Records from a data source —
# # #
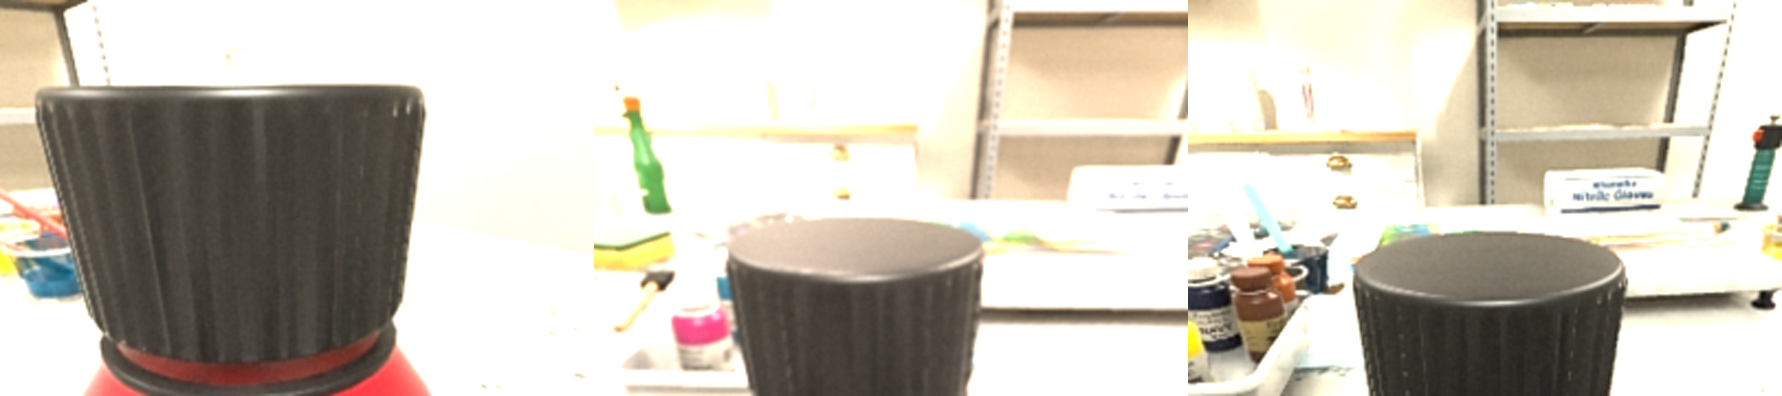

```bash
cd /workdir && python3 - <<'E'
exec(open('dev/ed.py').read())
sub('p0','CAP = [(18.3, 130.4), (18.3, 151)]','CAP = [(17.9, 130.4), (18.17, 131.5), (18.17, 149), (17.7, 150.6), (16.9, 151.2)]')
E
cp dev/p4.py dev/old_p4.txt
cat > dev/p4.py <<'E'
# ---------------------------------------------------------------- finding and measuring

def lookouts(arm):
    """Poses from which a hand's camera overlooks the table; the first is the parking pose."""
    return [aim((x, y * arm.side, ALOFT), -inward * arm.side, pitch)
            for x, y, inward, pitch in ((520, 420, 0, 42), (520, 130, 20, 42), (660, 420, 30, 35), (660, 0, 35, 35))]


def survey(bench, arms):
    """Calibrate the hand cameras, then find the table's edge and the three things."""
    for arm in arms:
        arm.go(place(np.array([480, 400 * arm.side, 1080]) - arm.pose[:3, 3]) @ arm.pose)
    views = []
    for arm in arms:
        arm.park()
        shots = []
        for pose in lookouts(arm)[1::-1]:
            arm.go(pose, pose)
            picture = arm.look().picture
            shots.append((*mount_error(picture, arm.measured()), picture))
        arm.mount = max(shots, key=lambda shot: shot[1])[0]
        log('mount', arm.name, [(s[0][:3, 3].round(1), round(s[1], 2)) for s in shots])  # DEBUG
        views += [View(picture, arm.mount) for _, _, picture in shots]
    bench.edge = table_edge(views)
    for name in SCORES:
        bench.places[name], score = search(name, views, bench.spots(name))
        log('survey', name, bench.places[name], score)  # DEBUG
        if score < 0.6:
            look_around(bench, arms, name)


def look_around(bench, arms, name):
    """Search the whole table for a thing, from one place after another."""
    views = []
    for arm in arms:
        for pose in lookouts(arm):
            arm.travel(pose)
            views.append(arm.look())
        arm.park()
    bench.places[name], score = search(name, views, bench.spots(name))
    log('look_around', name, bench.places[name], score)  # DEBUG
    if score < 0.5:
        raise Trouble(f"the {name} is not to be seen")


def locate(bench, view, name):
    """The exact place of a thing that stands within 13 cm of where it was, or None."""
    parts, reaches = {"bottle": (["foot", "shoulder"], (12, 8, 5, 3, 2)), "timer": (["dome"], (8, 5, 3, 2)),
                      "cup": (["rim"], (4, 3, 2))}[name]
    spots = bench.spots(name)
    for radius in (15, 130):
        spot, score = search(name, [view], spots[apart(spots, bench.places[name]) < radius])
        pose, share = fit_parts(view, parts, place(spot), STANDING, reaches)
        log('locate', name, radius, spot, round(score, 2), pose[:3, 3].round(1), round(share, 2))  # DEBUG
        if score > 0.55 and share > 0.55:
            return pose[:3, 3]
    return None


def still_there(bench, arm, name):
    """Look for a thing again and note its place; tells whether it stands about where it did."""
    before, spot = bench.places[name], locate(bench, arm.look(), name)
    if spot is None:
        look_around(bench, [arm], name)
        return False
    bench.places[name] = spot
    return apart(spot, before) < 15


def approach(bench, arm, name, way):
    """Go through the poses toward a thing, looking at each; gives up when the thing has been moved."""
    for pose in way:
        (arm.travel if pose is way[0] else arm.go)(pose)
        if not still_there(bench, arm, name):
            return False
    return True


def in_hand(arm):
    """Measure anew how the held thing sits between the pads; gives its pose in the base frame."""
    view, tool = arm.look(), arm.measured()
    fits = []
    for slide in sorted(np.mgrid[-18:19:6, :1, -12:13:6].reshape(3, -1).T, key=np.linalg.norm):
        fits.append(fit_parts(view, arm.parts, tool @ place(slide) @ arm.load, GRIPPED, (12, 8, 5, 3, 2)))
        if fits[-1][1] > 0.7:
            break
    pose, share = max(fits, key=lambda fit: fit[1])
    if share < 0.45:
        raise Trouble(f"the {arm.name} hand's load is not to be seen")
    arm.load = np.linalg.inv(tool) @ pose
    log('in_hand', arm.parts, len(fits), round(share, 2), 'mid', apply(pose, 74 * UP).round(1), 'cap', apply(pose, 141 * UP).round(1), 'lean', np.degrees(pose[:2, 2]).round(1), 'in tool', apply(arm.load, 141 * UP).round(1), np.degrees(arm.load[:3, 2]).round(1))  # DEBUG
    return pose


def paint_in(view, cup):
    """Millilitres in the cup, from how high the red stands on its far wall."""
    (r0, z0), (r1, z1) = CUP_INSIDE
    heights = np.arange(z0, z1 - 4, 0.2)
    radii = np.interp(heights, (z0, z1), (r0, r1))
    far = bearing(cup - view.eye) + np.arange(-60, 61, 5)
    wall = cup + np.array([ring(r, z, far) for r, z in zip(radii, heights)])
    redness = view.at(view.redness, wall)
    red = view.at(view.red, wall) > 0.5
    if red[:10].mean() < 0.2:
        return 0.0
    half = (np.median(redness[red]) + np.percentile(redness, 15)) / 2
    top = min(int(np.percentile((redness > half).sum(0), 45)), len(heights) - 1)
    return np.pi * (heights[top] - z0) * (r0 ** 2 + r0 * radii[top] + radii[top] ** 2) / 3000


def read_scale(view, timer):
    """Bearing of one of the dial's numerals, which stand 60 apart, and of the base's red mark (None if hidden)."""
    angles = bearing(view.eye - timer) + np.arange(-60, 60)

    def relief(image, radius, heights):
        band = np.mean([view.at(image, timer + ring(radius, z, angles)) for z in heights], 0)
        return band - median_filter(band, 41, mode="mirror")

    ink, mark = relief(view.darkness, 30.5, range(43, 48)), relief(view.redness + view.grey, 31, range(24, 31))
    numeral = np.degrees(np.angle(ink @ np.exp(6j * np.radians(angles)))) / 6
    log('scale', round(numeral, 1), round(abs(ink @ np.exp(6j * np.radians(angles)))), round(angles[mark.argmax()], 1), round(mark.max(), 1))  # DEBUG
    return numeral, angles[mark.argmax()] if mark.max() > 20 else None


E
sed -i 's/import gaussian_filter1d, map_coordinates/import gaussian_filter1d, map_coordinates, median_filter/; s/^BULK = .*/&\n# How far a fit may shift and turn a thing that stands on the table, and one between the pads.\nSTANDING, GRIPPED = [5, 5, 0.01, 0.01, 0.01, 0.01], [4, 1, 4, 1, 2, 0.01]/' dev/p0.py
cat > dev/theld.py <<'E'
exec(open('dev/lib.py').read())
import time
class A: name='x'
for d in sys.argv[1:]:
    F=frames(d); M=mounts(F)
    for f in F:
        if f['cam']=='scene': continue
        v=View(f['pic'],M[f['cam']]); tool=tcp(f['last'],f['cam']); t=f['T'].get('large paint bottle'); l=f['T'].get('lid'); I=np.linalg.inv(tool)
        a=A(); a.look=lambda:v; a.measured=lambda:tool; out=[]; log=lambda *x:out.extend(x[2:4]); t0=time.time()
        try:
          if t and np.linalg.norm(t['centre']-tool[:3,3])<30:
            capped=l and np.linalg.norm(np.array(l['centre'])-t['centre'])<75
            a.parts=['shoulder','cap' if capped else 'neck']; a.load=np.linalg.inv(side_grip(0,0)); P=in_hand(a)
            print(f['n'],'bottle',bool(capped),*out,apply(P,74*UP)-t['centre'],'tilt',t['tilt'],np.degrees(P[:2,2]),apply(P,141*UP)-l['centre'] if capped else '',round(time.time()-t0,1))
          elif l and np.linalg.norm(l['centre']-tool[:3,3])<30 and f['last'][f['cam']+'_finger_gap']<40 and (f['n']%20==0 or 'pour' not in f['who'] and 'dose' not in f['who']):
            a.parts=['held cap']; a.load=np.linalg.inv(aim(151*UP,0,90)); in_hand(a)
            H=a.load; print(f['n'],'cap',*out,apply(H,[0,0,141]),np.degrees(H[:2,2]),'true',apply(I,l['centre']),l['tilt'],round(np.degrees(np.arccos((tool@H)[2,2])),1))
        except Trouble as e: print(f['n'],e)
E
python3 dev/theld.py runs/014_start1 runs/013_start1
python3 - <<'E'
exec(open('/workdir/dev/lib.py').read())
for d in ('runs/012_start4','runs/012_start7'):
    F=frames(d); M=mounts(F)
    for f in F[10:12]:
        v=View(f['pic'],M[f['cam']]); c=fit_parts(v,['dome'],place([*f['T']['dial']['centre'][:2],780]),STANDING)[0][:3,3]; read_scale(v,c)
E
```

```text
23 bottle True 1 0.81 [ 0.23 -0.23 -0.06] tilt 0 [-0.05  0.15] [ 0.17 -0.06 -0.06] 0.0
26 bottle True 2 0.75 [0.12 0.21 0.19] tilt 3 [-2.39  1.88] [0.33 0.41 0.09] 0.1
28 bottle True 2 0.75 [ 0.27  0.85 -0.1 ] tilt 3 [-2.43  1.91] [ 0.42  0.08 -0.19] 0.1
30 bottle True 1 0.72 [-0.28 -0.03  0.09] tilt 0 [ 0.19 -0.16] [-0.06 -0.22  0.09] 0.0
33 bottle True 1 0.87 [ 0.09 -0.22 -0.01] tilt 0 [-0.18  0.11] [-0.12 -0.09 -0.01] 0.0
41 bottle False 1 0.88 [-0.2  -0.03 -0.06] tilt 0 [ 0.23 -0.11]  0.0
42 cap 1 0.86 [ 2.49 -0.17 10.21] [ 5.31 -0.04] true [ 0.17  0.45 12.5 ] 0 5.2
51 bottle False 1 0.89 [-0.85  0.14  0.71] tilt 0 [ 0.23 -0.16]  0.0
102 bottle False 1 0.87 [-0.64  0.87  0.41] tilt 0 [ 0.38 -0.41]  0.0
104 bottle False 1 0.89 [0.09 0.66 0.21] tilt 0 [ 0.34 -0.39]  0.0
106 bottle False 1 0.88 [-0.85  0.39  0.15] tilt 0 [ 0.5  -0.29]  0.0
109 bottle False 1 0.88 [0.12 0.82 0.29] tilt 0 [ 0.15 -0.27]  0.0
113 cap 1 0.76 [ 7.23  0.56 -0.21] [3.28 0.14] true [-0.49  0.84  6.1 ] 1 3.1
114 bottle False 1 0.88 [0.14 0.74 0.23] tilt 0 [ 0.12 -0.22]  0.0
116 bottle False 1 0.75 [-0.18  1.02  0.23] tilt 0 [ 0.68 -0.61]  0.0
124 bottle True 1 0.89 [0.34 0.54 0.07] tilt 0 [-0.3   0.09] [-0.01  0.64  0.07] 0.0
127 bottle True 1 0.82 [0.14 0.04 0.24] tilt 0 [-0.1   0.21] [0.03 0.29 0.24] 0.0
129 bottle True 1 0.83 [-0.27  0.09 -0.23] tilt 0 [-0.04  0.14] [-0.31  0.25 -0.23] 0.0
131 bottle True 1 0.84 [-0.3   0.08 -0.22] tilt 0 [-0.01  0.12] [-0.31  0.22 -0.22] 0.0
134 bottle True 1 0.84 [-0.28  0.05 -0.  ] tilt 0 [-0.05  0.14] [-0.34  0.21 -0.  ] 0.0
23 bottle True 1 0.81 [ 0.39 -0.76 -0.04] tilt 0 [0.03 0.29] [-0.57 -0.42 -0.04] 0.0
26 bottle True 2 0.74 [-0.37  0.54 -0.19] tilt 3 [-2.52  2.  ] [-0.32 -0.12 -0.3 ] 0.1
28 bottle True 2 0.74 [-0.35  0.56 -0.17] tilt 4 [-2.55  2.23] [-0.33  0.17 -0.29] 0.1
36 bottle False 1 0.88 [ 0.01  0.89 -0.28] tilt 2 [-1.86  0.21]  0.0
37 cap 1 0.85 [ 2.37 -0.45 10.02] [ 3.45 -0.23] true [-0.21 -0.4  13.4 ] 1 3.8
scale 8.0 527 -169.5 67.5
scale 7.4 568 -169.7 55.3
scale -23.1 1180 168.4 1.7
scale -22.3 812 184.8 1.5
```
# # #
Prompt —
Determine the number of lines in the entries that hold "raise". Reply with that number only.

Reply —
2